Mr Shannon underwent surgery on his right knee on 24 March 2010 at the hands of Dr Dickison. The operation revealed a large flap tear of the posterior one third of the medial meniscus. Mr Shannon was off work for about four or five weeks. After receiving physiotherapy, he returned to work on suitable duties in April 2010, though he said there were really no suitable duties with the appellant. His knee was not as strong as it had been and he still had a burning at the site of the surgery. He had to be more careful, and was worried about twisting it again and doing more damage.
Mr Shannon said that he wanted to go off workers compensation and start back at a normal job and, after a period on suitable duties, he asked his treating general practitioner, Dr Artinian, if he could write down that he could go back to work normally. As a result of that request, Dr Artinian certified Mr Shannon fit for work on 25 October 2010. Also on 25 October 2010, Mr Shannon reluctantly decided to leave the appellant. He found a job that only required him to drive a truck and use a “palfinger”, a crane attached to the back of a truck, to load and unload bricks. His new job was a lot easier than his pre-injury work with the appellant. He still has symptoms in his knee, which he said still “bites every now and then” (T10.45), but is able to do his new job.
The parties agreed that the wage difference between Mr Shannon’s new job and his pre-injury employment is $223.76 per week. The only issue in dispute before the Arbitrator was whether Mr Shannon was incapacitated as a result of his injury and whether his economic loss had resulted from his injury.
On 13 September 2011, the Arbitrator heard oral evidence from Mr Shannon and submissions from counsel. On 15 September 2011, the Arbitrator delivered an oral decision in favour of Mr Shannon. The Commission issued a Certificate of Determination on that day in which the following orders were made:
“1. Respondent to pay the applicant weekly payments of compensation at the rate of $223.76 from 26 October 2010 to date and continuing pursuant to section 40 of the Workers Compensation Act 1987.

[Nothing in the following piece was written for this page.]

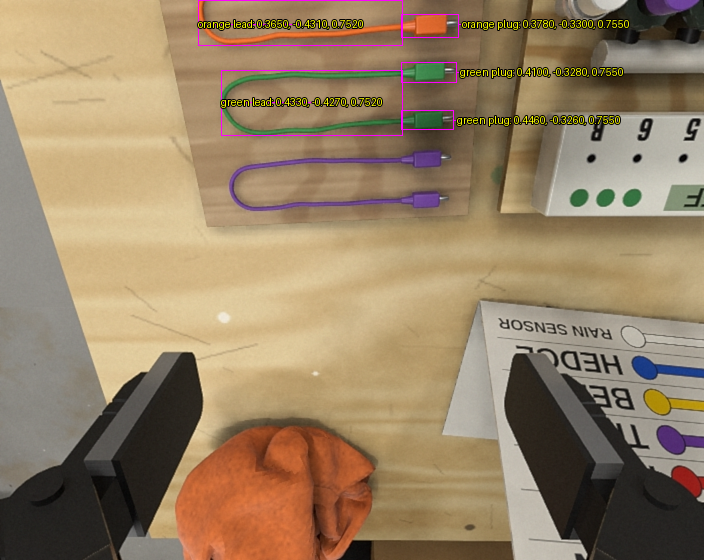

2. Respondent to pay the applicant’s costs as agreed or assessed. For the purposes of Schedule 6 Table 4 Item 4 of the Workers Compensation Regulation 2010, I certify this matter as complex with a 20 per cent increase in the costs otherwise available to both parties.”
The appellant appealed on 13 October 2011.
ON THE PAPERS
Section 354(6) of the Workplace Injury Management and Workers Compensation Act 1998 (the 1998 Act) provides:
“(6) If the Commission is satisfied that sufficient information has been supplied to it in connection with proceedings, the Commission may exercise functions under this Act without holding any conference or formal hearing.”
Having regard to Practice Directions Nos 1 and 6, the documents that are before me, and the submissions by the parties that the appeal can proceed to be determined on the basis of these documents, I am satisfied that I have sufficient information to proceed ‘on the papers’, without holding any conference or formal hearing, and that this is the appropriate course in the circumstances.
FRESH EVIDENCE
The appellant seeks to tender, as fresh evidence or additional evidence on appeal, a report from Dr Dickison dated 25 October 2010 and addressed to a general practitioner, Dr Brodski. That report states:
“Ross was reviewed today.
He is now just over six months down the track since the arthroscopy of his right knee. He has been working hard at his exercise programme and developed very good quads strength. He now finds all the residual antero medial pain in his knee has settled.
I have encouraged Ross to continue with his own exercise programme now.
I would be happy to review him with any further concerns.”
In support of its application, the appellant has submitted:
(a) the failure to grant leave to rely on the report would cause a substantial injustice in the case;
(b) Dr Dickison’s initial report, dated 15 March 2010, pre-dating the date of the surgery, is in evidence and the report of 25 October 2010 provides an up-to-date opinion on the worker’s condition;
(c) it is not procedurally fair for the Commission to consider only one report from the treating doctor when a more recent report is available, and
(d) the new report does not prejudice the worker because it is from the treating specialist and would have been available to him prior to these proceedings being commenced.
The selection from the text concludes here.